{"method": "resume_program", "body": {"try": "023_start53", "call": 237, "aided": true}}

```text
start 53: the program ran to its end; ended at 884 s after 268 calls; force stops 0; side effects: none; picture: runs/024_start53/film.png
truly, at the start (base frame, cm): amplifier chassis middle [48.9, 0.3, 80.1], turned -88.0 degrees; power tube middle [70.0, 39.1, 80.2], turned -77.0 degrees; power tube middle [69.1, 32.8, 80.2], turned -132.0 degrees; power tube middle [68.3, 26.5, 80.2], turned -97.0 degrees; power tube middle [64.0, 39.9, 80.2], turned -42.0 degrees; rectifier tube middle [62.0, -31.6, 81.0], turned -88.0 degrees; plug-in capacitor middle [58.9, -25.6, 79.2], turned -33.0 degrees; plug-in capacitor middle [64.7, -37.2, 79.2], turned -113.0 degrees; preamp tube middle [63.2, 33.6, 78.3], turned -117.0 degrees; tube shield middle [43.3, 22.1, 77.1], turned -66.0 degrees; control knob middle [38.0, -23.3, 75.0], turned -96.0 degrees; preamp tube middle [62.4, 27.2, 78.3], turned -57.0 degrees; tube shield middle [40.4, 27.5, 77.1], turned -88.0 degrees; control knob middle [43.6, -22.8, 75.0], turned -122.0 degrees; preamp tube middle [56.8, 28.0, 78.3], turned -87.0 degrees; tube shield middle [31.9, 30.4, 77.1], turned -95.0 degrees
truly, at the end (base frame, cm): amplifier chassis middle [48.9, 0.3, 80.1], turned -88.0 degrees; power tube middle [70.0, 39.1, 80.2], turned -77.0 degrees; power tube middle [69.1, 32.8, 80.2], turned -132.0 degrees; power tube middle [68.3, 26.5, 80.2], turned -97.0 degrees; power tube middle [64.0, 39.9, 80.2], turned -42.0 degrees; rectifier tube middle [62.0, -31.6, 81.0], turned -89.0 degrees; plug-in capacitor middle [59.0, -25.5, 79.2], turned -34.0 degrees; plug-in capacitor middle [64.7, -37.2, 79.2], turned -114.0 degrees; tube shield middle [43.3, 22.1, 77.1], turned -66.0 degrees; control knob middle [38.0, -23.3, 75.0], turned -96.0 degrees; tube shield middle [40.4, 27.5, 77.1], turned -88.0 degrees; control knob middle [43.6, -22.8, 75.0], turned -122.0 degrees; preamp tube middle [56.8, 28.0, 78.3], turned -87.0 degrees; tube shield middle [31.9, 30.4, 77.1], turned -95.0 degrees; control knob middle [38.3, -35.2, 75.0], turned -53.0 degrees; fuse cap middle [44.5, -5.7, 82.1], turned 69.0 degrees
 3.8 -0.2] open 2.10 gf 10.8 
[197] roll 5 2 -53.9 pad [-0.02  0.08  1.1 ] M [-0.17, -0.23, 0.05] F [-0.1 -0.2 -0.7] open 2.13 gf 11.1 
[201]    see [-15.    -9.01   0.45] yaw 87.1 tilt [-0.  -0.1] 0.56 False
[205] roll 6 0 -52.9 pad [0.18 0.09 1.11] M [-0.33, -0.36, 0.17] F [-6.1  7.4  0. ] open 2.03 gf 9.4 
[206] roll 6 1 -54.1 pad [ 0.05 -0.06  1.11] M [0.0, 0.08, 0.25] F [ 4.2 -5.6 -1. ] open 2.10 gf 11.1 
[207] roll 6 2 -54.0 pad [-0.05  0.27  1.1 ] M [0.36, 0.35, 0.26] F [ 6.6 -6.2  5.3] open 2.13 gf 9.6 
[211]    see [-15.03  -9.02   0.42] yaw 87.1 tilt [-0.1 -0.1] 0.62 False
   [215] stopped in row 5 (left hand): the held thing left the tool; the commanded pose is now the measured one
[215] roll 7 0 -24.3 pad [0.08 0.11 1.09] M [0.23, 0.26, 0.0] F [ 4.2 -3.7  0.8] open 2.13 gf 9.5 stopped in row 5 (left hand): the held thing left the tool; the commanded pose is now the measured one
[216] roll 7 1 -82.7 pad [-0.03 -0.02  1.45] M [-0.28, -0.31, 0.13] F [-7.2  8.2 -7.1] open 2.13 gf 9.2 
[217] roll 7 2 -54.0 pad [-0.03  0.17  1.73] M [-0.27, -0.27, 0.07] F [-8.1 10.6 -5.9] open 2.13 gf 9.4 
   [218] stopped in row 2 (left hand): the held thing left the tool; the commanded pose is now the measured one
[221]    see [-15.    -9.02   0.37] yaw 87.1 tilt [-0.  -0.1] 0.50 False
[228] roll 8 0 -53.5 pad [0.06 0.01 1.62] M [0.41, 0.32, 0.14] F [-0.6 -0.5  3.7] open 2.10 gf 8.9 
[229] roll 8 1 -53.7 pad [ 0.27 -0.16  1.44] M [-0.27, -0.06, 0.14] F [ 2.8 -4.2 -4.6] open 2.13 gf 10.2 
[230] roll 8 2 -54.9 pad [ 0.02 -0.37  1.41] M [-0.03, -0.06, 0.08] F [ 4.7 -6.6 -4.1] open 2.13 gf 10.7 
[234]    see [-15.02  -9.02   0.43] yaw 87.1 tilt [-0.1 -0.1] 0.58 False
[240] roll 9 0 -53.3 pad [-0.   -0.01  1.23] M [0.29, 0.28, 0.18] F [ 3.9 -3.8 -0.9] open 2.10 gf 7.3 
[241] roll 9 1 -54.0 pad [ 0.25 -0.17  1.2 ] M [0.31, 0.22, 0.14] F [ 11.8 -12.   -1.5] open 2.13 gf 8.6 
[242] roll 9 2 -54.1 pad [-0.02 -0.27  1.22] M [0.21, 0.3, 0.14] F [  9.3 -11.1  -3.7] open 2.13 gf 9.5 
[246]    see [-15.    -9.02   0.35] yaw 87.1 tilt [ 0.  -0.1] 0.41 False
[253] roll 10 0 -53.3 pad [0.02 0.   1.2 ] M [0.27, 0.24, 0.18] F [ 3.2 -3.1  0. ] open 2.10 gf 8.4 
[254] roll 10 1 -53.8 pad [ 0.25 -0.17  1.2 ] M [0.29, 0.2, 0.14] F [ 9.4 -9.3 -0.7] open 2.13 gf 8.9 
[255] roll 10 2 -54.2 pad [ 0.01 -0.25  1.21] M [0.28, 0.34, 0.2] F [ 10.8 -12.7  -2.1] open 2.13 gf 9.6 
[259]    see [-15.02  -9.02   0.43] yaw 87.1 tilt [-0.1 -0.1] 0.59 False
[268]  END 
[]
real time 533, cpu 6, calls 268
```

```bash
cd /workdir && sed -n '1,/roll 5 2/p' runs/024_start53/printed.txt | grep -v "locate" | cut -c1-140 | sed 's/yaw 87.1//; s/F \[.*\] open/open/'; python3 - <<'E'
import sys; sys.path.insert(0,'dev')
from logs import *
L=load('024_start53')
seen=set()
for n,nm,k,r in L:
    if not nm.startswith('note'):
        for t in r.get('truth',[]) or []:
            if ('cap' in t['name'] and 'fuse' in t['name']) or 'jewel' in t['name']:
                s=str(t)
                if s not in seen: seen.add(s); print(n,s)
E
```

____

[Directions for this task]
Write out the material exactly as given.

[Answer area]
{"method": "resume_program", "body": {"try": "023_start53", "call": 237, "aided": true}}

```text
start 53: the program ran to its end; ended at 884 s after 268 calls; force stops 0; side effects: none; picture: runs/024_start53/film.png
truly, at the start (base frame, cm): amplifier chassis middle [48.9, 0.3, 80.1], turned -88.0 degrees; power tube middle [70.0, 39.1, 80.2], turned -77.0 degrees; power tube middle [69.1, 32.8, 80.2], turned -132.0 degrees; power tube middle [68.3, 26.5, 80.2], turned -97.0 degrees; power tube middle [64.0, 39.9, 80.2], turned -42.0 degrees; rectifier tube middle [62.0, -31.6, 81.0], turned -88.0 degrees; plug-in capacitor middle [58.9, -25.6, 79.2], turned -33.0 degrees; plug-in capacitor middle [64.7, -37.2, 79.2], turned -113.0 degrees; preamp tube middle [63.2, 33.6, 78.3], turned -117.0 degrees; tube shield middle [43.3, 22.1, 77.1], turned -66.0 degrees; control knob middle [38.0, -23.3, 75.0], turned -96.0 degrees; preamp tube middle [62.4, 27.2, 78.3], turned -57.0 degrees; tube shield middle [40.4, 27.5, 77.1], turned -88.0 degrees; control knob middle [43.6, -22.8, 75.0], turned -122.0 degrees; preamp tube middle [56.8, 28.0, 78.3], turned -87.0 degrees; tube shield middle [31.9, 30.4, 77.1], turned -95.0 degrees
truly, at the end (base frame, cm): amplifier chassis middle [48.9, 0.3, 80.1], turned -88.0 degrees; power tube middle [70.0, 39.1, 80.2], turned -77.0 degrees; power tube middle [69.1, 32.8, 80.2], turned -132.0 degrees; power tube middle [68.3, 26.5, 80.2], turned -97.0 degrees; power tube middle [64.0, 39.9, 80.2], turned -42.0 degrees; rectifier tube middle [62.0, -31.6, 81.0], turned -89.0 degrees; plug-in capacitor middle [59.0, -25.5, 79.2], turned -34.0 degrees; plug-in capacitor middle [64.7, -37.2, 79.2], turned -114.0 degrees; tube shield middle [43.3, 22.1, 77.1], turned -66.0 degrees; control knob middle [38.0, -23.3, 75.0], turned -96.0 degrees; tube shield middle [40.4, 27.5, 77.1], turned -88.0 degrees; control knob middle [43.6, -22.8, 75.0], turned -122.0 degrees; preamp tube middle [56.8, 28.0, 78.3], turned -87.0 degrees; tube shield middle [31.9, 30.4, 77.1], turned -95.0 degrees; control knob middle [38.3, -35.2, 75.0], turned -53.0 degrees; fuse cap middle [44.5, -5.7, 82.1], turned 69.0 degrees
 3.8 -0.2] open 2.10 gf 10.8 
[197] roll 5 2 -53.9 pad [-0.02  0.08  1.1 ] M [-0.17, -0.23, 0.05] F [-0.1 -0.2 -0.7] open 2.13 gf 11.1 
[201]    see [-15.    -9.01   0.45] yaw 87.1 tilt [-0.  -0.1] 0.56 False
[205] roll 6 0 -52.9 pad [0.18 0.09 1.11] M [-0.33, -0.36, 0.17] F [-6.1  7.4  0. ] open 2.03 gf 9.4 
[206] roll 6 1 -54.1 pad [ 0.05 -0.06  1.11] M [0.0, 0.08, 0.25] F [ 4.2 -5.6 -1. ] open 2.10 gf 11.1 
[207] roll 6 2 -54.0 pad [-0.05  0.27  1.1 ] M [0.36, 0.35, 0.26] F [ 6.6 -6.2  5.3] open 2.13 gf 9.6 
[211]    see [-15.03  -9.02   0.42] yaw 87.1 tilt [-0.1 -0.1] 0.62 False
   [215] stopped in row 5 (left hand): the held thing left the tool; the commanded pose is now the measured one
[215] roll 7 0 -24.3 pad [0.08 0.11 1.09] M [0.23, 0.26, 0.0] F [ 4.2 -3.7  0.8] open 2.13 gf 9.5 stopped in row 5 (left hand): the held thing left the tool; the commanded pose is now the measured one
[216] roll 7 1 -82.7 pad [-0.03 -0.02  1.45] M [-0.28, -0.31, 0.13] F [-7.2  8.2 -7.1] open 2.13 gf 9.2 
[217] roll 7 2 -54.0 pad [-0.03  0.17  1.73] M [-0.27, -0.27, 0.07] F [-8.1 10.6 -5.9] open 2.13 gf 9.4 
   [218] stopped in row 2 (left hand): the held thing left the tool; the commanded pose is now the measured one
[221]    see [-15.    -9.02   0.37] yaw 87.1 tilt [-0.  -0.1] 0.50 False
[228] roll 8 0 -53.5 pad [0.06 0.01 1.62] M [0.41, 0.32, 0.14] F [-0.6 -0.5  3.7] open 2.10 gf 8.9 
[229] roll 8 1 -53.7 pad [ 0.27 -0.16  1.44] M [-0.27, -0.06, 0.14] F [ 2.8 -4.2 -4.6] open 2.13 gf 10.2 
[230] roll 8 2 -54.9 pad [ 0.02 -0.37  1.41] M [-0.03, -0.06, 0.08] F [ 4.7 -6.6 -4.1] open 2.13 gf 10.7 
[234]    see [-15.02  -9.02   0.43] yaw 87.1 tilt [-0.1 -0.1] 0.58 False
[240] roll 9 0 -53.3 pad [-0.   -0.01  1.23] M [0.29, 0.28, 0.18] F [ 3.9 -3.8 -0.9] open 2.10 gf 7.3 
[241] roll 9 1 -54.0 pad [ 0.25 -0.17  1.2 ] M [0.31, 0.22, 0.14] F [ 11.8 -12.   -1.5] open 2.13 gf 8.6 
[242] roll 9 2 -54.1 pad [-0.02 -0.27  1.22] M [0.21, 0.3, 0.14] F [  9.3 -11.1  -3.7] open 2.13 gf 9.5 
[246]    see [-15.    -9.02   0.35] yaw 87.1 tilt [ 0.  -0.1] 0.41 False
[253] roll 10 0 -53.3 pad [0.02 0.   1.2 ] M [0.27, 0.24, 0.18] F [ 3.2 -3.1  0. ] open 2.10 gf 8.4 
[254] roll 10 1 -53.8 pad [ 0.25 -0.17  1.2 ] M [0.29, 0.2, 0.14] F [ 9.4 -9.3 -0.7] open 2.13 gf 8.9 
[255] roll 10 2 -54.2 pad [ 0.01 -0.25  1.21] M [0.28, 0.34, 0.2] F [ 10.8 -12.7  -2.1] open 2.13 gf 9.6 
[259]    see [-15.02  -9.02   0.43] yaw 87.1 tilt [-0.1 -0.1] 0.59 False
[268]  END 
[]
real time 533, cpu 6, calls 268
```

```bash
cd /workdir && sed -n '1,/roll 5 2/p' runs/024_start53/printed.txt | grep -v "locate" | cut -c1-140 | sed 's/yaw 87.1//; s/F \[.*\] open/open/'; python3 - <<'E'
import sys; sys.path.insert(0,'dev')
from logs import *
L=load('024_start53')
seen=set()
for n,nm,k,r in L:
    if not nm.startswith('note'):
        for t in r.get('truth',[]) or []:
            if ('cap' in t['name'] and 'fuse' in t['name']) or 'jewel' in t['name']:
                s=str(t)
                if s not in seen: seen.add(s); print(n,s)
E
```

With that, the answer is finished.